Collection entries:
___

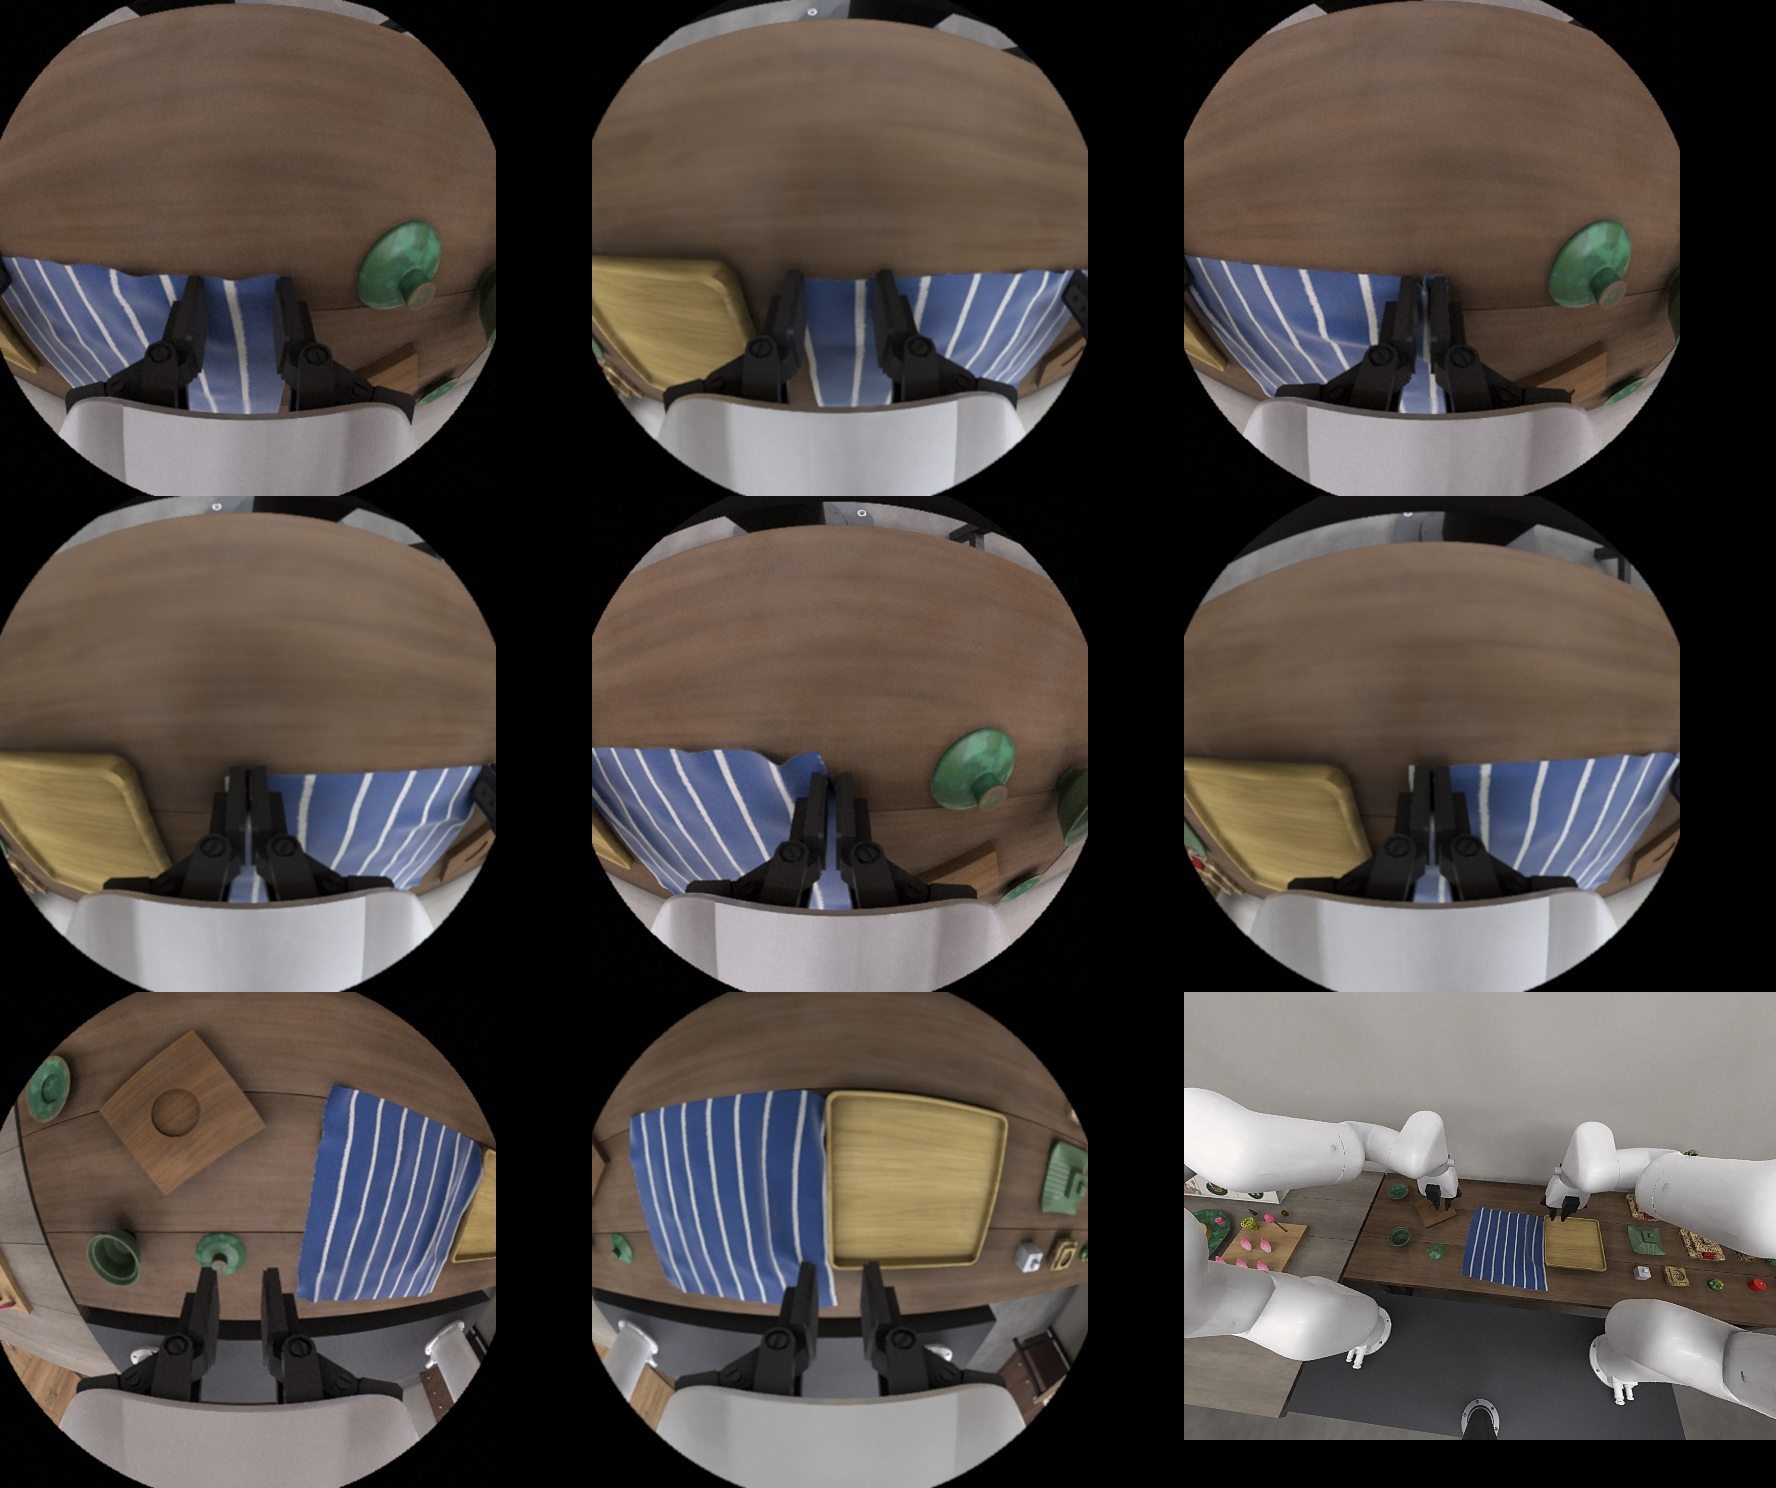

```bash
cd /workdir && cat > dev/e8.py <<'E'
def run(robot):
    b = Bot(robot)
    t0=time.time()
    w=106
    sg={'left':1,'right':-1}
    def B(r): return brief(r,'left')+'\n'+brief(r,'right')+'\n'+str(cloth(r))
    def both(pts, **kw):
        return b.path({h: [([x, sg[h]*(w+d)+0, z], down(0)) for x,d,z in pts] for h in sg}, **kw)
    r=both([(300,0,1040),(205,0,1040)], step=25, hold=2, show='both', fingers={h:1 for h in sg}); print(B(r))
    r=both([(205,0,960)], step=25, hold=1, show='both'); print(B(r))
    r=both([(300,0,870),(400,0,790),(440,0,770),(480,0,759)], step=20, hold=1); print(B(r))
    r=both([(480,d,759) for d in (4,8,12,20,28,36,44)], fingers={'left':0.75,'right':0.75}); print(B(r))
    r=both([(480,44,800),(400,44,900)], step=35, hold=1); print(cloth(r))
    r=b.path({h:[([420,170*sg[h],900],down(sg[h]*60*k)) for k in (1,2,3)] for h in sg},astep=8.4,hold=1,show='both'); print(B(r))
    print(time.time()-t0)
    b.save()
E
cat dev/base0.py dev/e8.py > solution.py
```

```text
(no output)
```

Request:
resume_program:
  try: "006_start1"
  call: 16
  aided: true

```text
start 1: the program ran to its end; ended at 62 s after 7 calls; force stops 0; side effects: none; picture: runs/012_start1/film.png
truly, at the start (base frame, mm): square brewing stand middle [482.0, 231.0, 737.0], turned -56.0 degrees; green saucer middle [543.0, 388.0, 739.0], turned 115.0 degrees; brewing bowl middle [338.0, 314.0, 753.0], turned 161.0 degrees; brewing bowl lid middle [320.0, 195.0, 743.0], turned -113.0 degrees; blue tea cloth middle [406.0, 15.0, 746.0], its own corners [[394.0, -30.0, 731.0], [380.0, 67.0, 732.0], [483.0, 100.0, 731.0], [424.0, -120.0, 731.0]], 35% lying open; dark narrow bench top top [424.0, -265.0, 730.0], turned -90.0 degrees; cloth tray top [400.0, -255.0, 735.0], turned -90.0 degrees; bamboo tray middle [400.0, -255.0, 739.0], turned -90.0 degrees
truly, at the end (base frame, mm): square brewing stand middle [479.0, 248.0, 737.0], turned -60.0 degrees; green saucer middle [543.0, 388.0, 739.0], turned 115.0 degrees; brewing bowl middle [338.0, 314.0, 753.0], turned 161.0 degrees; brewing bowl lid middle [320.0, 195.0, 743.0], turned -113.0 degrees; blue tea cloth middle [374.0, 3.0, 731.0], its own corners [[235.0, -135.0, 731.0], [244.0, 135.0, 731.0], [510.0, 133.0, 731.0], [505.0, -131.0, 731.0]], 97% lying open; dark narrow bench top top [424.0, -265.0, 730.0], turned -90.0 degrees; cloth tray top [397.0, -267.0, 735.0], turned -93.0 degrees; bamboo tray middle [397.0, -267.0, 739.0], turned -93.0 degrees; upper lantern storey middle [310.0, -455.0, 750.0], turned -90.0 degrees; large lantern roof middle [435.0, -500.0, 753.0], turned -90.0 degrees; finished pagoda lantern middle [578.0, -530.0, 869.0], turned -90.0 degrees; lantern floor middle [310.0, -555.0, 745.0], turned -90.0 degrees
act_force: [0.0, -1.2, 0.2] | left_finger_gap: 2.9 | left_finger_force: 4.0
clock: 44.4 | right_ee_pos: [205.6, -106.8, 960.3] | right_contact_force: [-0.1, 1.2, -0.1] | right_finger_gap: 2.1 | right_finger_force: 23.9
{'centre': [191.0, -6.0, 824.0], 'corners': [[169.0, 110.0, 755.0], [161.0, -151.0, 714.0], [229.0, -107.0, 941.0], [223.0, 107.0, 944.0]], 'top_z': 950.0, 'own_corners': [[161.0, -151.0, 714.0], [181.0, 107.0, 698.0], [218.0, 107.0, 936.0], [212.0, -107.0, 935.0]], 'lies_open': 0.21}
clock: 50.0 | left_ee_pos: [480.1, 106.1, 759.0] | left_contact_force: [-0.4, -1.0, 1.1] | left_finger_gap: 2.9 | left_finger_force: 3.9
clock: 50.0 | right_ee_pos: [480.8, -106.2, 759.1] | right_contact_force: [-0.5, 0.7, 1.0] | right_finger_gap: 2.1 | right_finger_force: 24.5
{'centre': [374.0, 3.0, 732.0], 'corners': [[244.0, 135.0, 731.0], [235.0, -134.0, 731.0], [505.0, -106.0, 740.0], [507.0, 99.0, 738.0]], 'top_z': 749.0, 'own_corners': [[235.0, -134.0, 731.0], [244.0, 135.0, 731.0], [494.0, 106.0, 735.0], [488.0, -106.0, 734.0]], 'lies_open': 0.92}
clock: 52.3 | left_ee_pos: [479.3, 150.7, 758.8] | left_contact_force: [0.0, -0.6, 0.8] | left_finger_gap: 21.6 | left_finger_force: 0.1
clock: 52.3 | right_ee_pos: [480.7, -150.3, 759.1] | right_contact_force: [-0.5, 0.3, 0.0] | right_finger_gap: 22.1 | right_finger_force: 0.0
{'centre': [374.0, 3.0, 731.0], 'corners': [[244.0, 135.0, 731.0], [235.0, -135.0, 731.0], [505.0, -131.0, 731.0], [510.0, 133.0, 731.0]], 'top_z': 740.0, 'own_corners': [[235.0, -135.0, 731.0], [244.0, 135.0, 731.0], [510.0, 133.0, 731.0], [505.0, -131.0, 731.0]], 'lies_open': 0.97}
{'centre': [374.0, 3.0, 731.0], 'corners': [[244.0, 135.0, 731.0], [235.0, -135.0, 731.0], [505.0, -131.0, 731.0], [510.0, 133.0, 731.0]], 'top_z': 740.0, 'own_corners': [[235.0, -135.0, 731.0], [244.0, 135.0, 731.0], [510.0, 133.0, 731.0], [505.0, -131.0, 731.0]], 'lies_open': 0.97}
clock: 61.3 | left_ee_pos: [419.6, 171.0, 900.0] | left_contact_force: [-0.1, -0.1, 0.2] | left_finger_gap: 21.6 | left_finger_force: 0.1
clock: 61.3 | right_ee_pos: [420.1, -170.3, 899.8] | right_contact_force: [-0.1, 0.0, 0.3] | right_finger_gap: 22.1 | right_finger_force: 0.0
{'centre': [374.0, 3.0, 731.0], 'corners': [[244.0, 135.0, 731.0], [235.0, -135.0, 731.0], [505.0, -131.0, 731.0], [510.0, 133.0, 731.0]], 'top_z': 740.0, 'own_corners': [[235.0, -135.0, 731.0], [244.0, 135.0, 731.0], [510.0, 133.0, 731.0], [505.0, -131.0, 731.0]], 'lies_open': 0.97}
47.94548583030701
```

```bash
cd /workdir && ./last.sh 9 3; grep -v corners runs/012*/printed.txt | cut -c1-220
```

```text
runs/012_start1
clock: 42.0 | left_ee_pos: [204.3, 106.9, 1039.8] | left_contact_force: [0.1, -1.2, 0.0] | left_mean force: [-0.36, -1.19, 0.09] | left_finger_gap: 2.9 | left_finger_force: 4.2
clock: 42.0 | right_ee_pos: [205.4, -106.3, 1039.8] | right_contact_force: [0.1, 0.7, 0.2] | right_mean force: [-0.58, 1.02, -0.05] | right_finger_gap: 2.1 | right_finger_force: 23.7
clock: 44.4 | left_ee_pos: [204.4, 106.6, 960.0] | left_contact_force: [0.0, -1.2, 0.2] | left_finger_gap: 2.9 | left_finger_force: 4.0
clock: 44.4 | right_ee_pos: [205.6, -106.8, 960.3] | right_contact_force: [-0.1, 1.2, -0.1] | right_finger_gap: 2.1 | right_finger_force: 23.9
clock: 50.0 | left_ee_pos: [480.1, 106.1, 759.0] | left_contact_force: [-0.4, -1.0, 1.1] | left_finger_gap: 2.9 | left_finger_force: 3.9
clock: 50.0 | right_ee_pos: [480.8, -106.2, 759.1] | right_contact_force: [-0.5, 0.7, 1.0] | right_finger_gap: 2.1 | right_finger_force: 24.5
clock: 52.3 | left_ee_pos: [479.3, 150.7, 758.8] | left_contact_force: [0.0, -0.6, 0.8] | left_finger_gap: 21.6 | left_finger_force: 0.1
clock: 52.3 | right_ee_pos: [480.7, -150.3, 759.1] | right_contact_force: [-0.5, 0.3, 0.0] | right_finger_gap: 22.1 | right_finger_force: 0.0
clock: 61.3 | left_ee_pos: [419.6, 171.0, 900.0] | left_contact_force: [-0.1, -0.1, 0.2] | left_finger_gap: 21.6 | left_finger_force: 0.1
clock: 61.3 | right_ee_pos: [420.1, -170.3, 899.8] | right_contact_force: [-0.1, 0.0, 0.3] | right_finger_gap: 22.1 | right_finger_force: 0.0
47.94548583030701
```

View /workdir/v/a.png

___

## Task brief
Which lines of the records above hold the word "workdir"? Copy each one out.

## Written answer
cd /workdir && cat > dev/e8.py <<'E'
cd /workdir && ./last.sh 9 3; grep -v corners runs/012*/printed.txt | cut -c1-220
View /workdir/v/a.png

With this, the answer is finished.